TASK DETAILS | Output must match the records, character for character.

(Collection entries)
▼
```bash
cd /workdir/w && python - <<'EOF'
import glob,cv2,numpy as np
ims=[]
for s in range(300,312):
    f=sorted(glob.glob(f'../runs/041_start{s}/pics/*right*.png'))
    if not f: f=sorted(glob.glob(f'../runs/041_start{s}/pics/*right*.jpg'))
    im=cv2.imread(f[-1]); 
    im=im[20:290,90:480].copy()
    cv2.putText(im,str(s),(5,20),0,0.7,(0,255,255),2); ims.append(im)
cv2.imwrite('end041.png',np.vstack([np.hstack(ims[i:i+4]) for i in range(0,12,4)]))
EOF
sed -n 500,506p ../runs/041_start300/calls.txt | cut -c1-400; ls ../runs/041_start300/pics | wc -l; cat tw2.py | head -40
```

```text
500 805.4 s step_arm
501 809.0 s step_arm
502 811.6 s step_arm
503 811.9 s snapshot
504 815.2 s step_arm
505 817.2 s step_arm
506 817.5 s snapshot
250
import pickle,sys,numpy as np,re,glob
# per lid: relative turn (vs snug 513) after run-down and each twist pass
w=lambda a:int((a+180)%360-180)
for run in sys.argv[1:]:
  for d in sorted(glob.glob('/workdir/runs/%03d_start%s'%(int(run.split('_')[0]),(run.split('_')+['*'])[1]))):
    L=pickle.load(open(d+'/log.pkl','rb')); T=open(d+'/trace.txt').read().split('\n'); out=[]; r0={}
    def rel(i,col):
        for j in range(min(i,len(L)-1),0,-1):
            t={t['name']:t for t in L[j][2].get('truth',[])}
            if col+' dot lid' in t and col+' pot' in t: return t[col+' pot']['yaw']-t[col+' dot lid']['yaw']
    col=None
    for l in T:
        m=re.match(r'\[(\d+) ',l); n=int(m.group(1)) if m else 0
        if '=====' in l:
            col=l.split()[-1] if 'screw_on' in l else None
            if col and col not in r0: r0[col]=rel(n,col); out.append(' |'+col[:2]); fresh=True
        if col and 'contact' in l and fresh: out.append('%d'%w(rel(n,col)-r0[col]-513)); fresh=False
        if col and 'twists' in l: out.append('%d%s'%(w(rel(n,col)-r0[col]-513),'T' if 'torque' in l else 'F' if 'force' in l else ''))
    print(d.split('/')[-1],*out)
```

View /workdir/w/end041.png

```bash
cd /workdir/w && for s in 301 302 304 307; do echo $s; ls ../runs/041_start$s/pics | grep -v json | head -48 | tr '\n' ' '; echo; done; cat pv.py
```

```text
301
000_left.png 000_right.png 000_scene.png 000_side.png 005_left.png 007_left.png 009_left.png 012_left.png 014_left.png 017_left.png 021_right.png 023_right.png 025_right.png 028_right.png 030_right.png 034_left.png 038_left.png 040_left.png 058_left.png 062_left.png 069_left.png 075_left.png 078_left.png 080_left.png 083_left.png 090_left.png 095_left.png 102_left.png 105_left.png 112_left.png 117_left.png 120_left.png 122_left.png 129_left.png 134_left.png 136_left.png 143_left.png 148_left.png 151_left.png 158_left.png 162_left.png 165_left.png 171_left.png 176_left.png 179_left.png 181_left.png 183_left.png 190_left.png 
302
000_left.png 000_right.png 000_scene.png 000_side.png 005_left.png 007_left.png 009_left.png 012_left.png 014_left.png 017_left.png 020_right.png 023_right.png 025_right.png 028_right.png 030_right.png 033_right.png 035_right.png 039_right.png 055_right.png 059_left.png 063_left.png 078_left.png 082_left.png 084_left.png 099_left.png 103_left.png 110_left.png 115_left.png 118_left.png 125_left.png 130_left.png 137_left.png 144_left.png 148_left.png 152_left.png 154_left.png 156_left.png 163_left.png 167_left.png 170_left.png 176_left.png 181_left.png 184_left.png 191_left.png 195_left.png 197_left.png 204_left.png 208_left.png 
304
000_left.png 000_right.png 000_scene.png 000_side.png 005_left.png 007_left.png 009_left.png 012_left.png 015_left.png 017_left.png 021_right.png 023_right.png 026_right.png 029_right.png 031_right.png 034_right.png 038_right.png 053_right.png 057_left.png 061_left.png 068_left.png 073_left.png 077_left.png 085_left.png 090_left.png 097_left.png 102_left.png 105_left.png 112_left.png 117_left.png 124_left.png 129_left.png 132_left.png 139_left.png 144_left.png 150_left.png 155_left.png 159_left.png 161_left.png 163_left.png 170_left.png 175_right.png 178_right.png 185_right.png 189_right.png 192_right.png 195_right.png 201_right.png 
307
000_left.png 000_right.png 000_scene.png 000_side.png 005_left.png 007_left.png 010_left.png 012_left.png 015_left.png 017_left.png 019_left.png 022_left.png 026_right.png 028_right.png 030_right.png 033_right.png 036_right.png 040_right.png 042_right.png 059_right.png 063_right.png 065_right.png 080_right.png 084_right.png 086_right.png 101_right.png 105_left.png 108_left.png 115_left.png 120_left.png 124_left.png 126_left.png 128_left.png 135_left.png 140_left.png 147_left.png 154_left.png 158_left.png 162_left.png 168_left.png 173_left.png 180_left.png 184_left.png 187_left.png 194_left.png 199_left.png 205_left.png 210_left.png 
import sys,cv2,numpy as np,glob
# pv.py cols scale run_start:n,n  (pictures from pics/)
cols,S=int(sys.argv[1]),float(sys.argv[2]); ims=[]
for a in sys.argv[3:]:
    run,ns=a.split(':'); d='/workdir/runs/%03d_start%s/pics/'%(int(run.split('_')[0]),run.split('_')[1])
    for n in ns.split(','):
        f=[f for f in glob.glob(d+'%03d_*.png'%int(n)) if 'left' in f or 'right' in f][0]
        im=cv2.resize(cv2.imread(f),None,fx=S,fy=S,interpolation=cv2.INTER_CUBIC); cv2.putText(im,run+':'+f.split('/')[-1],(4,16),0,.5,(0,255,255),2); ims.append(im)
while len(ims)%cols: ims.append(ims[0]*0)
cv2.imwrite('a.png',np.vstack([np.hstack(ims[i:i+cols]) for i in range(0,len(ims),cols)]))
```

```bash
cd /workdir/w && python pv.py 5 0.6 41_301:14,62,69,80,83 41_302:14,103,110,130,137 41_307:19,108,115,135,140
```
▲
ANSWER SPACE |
```bash
cd /workdir/w && python - <<'EOF'
import glob,cv2,numpy as np
ims=[]
for s in range(300,312):
    f=sorted(glob.glob(f'../runs/041_start{s}/pics/*right*.png'))
    if not f: f=sorted(glob.glob(f'../runs/041_start{s}/pics/*right*.jpg'))
    im=cv2.imread(f[-1]); 
    im=im[20:290,90:480].copy()
    cv2.putText(im,str(s),(5,20),0,0.7,(0,255,255),2); ims.append(im)
cv2.imwrite('end041.png',np.vstack([np.hstack(ims[i:i+4]) for i in range(0,12,4)]))
EOF
sed -n 500,506p ../runs/041_start300/calls.txt | cut -c1-400; ls ../runs/041_start300/pics | wc -l; cat tw2.py | head -40
```

```text
500 805.4 s step_arm
501 809.0 s step_arm
502 811.6 s step_arm
503 811.9 s snapshot
504 815.2 s step_arm
505 817.2 s step_arm
506 817.5 s snapshot
250
import pickle,sys,numpy as np,re,glob
# per lid: relative turn (vs snug 513) after run-down and each twist pass
w=lambda a:int((a+180)%360-180)
for run in sys.argv[1:]:
  for d in sorted(glob.glob('/workdir/runs/%03d_start%s'%(int(run.split('_')[0]),(run.split('_')+['*'])[1]))):
    L=pickle.load(open(d+'/log.pkl','rb')); T=open(d+'/trace.txt').read().split('\n'); out=[]; r0={}
    def rel(i,col):
        for j in range(min(i,len(L)-1),0,-1):
            t={t['name']:t for t in L[j][2].get('truth',[])}
            if col+' dot lid' in t and col+' pot' in t: return t[col+' pot']['yaw']-t[col+' dot lid']['yaw']
    col=None
    for l in T:
        m=re.match(r'\[(\d+) ',l); n=int(m.group(1)) if m else 0
        if '=====' in l:
            col=l.split()[-1] if 'screw_on' in l else None
            if col and col not in r0: r0[col]=rel(n,col); out.append(' |'+col[:2]); fresh=True
        if col and 'contact' in l and fresh: out.append('%d'%w(rel(n,col)-r0[col]-513)); fresh=False
        if col and 'twists' in l: out.append('%d%s'%(w(rel(n,col)-r0[col]-513),'T' if 'torque' in l else 'F' if 'force' in l else ''))
    print(d.split('/')[-1],*out)
```

View /workdir/w/end041.png

```bash
cd /workdir/w && for s in 301 302 304 307; do echo $s; ls ../runs/041_start$s/pics | grep -v json | head -48 | tr '\n' ' '; echo; done; cat pv.py
```

```text
301
000_left.png 000_right.png 000_scene.png 000_side.png 005_left.png 007_left.png 009_left.png 012_left.png 014_left.png 017_left.png 021_right.png 023_right.png 025_right.png 028_right.png 030_right.png 034_left.png 038_left.png 040_left.png 058_left.png 062_left.png 069_left.png 075_left.png 078_left.png 080_left.png 083_left.png 090_left.png 095_left.png 102_left.png 105_left.png 112_left.png 117_left.png 120_left.png 122_left.png 129_left.png 134_left.png 136_left.png 143_left.png 148_left.png 151_left.png 158_left.png 162_left.png 165_left.png 171_left.png 176_left.png 179_left.png 181_left.png 183_left.png 190_left.png 
302
000_left.png 000_right.png 000_scene.png 000_side.png 005_left.png 007_left.png 009_left.png 012_left.png 014_left.png 017_left.png 020_right.png 023_right.png 025_right.png 028_right.png 030_right.png 033_right.png 035_right.png 039_right.png 055_right.png 059_left.png 063_left.png 078_left.png 082_left.png 084_left.png 099_left.png 103_left.png 110_left.png 115_left.png 118_left.png 125_left.png 130_left.png 137_left.png 144_left.png 148_left.png 152_left.png 154_left.png 156_left.png 163_left.png 167_left.png 170_left.png 176_left.png 181_left.png 184_left.png 191_left.png 195_left.png 197_left.png 204_left.png 208_left.png 
304
000_left.png 000_right.png 000_scene.png 000_side.png 005_left.png 007_left.png 009_left.png 012_left.png 015_left.png 017_left.png 021_right.png 023_right.png 026_right.png 029_right.png 031_right.png 034_right.png 038_right.png 053_right.png 057_left.png 061_left.png 068_left.png 073_left.png 077_left.png 085_left.png 090_left.png 097_left.png 102_left.png 105_left.png 112_left.png 117_left.png 124_left.png 129_left.png 132_left.png 139_left.png 144_left.png 150_left.png 155_left.png 159_left.png 161_left.png 163_left.png 170_left.png 175_right.png 178_right.png 185_right.png 189_right.png 192_right.png 195_right.png 201_right.png 
307
000_left.png 000_right.png 000_scene.png 000_side.png 005_left.png 007_left.png 010_left.png 012_left.png 015_left.png 017_left.png 019_left.png 022_left.png 026_right.png 028_right.png 030_right.png 033_right.png 036_right.png 040_right.png 042_right.png 059_right.png 063_right.png 065_right.png 080_right.png 084_right.png 086_right.png 101_right.png 105_left.png 108_left.png 115_left.png 120_left.png 124_left.png 126_left.png 128_left.png 135_left.png 140_left.png 147_left.png 154_left.png 158_left.png 162_left.png 168_left.png 173_left.png 180_left.png 184_left.png 187_left.png 194_left.png 199_left.png 205_left.png 210_left.png 
import sys,cv2,numpy as np,glob
# pv.py cols scale run_start:n,n  (pictures from pics/)
cols,S=int(sys.argv[1]),float(sys.argv[2]); ims=[]
for a in sys.argv[3:]:
    run,ns=a.split(':'); d='/workdir/runs/%03d_start%s/pics/'%(int(run.split('_')[0]),run.split('_')[1])
    for n in ns.split(','):
        f=[f for f in glob.glob(d+'%03d_*.png'%int(n)) if 'left' in f or 'right' in f][0]
        im=cv2.resize(cv2.imread(f),None,fx=S,fy=S,interpolation=cv2.INTER_CUBIC); cv2.putText(im,run+':'+f.split('/')[-1],(4,16),0,.5,(0,255,255),2); ims.append(im)
while len(ims)%cols: ims.append(ims[0]*0)
cv2.imwrite('a.png',np.vstack([np.hstack(ims[i:i+cols]) for i in range(0,len(ims),cols)]))
```

```bash
cd /workdir/w && python pv.py 5 0.6 41_301:14,62,69,80,83 41_302:14,103,110,130,137 41_307:19,108,115,135,140
```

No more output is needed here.